O Bloco de Esquerda (BE) anunciou hoje a intenção de convocar a ministra da Saúde, Ana Paula Martins, ao parlamento para exigir esclarecimentos sobre o atraso na regulamentação da lei da eutanásia. Segundo o partido, o atual impasse constitui uma grave violação do Estado de Direito, uma vez que a regulamentação já deveria ter sido implementada há mais de um ano
A deputada do BE Marisa Matias foi a porta-voz desta iniciativa, recusando os argumentos apresentados pelo Governo, que tem justificado o atraso com a necessidade de esperar pelas conclusões do Tribunal Constitucional (TC). Em novembro, o TC recebeu um pedido de fiscalização sucessiva da lei, apresentado por um grupo de deputados do PSD. “É uma lei que foi votada cinco vezes e melhorada ao longo de mais de uma década de debate público”, sublinhou Matias, afirmando que a sociedade já atingiu um consenso sobre o tema.
A lei da eutanásia, promulgada em maio de 2023 pelo Presidente Marcelo Rebelo de Sousa, estabelece que a morte medicamente assistida pode ocorrer em casos em que o suicídio medicamente assistido não seja possível devido à incapacidade física do doente. No entanto, a sua implementação está travada, aguardando a regulamentação necessária para ser aplicada.
Um Atraso que Prejudica o Estado de Direito
Marisa Matias acusou o Governo de criar um impasse injustificado e alertou que a falta de regulamentação prejudica diretamente os direitos dos cidadãos. Segundo a deputada, “não há nenhum procedimento que impeça a regulamentação” neste momento, criticando a inação governamental que, na sua visão, configura um ataque ao Estado de Direito.
Esta posição surge numa altura em que várias figuras públicas de diferentes quadrantes políticos assinaram uma carta aberta em defesa da regulamentação da eutanásia. Entre os subscritores estão o ex-primeiro-ministro Francisco Pinto Balsemão, o ex-presidente do PSD Rui Rio, e líderes de partidos como Inês Sousa Real (PAN), Rui Tavares (Livre), e Catarina Martins (BE). A pressão para que o Governo avance com a regulamentação tem-se intensificado.
Tribunal Constitucional: Foco da Controvérsia
Apesar do consenso político alargado a favor da despenalização da eutanásia, a questão permanece envolta em controvérsia jurídica. O pedido de fiscalização sucessiva submetido pelo PSD ao Tribunal Constitucional argumenta que a legislação vai contra o “princípio da inviolabilidade da vida humana” e que não existe um “direito fundamental à morte autodeterminada”. Além disso, a provedora de Justiça, Maria Lúcia Amaral, também requereu ao TC a declaração de inconstitucionalidade da lei, após receber várias queixas fundamentadas.
Este clima de incerteza jurídica tem sido usado pelo Governo para justificar o adiamento na regulamentação, mas o Bloco de Esquerda rejeita essa posição, afirmando que já não há razões legais que justifiquem mais atrasos.

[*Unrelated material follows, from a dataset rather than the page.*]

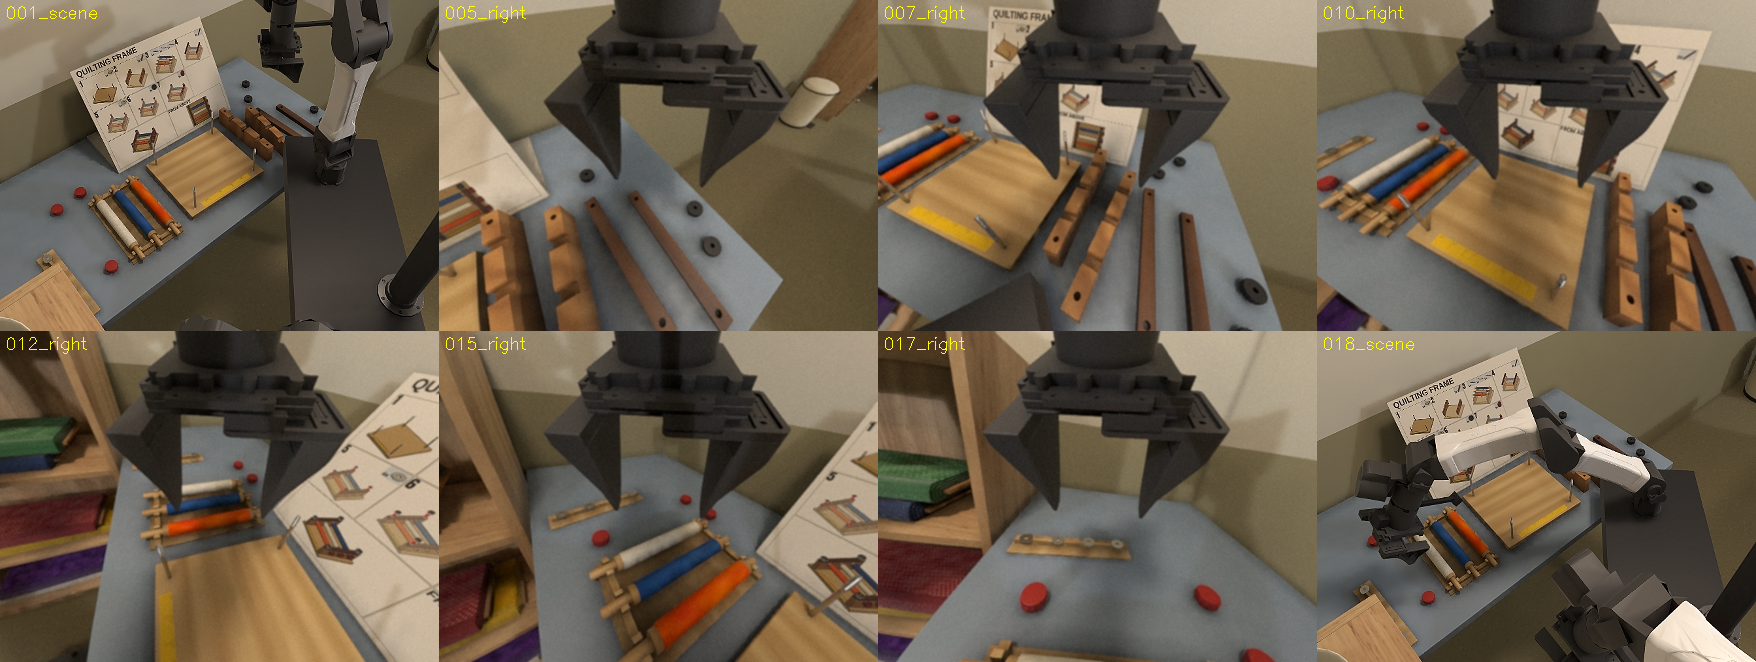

Uma Lei Esperada há Mais de Uma Década
A luta pela despenalização da eutanásia em Portugal remonta a mais de uma década de debates públicos e legislativos. O diploma atual é o resultado de um longo processo legislativo, durante o qual o Presidente Marcelo Rebelo de Sousa vetou várias versões anteriores e solicitou fiscalização preventiva ao Tribunal Constitucional em várias ocasiões.
Agora, com a lei promulgada e aguardando apenas a regulamentação para entrar em vigor, cresce a pressão para que o Governo acelere o processo e garanta que os cidadãos possam exercer o direito à morte assistida nas condições estipuladas.
No entanto, a incerteza em torno da decisão do TC e as divergências políticas continuam a ser obstáculos a uma resolução rápida desta questão, que continua a dividir a sociedade portuguesa.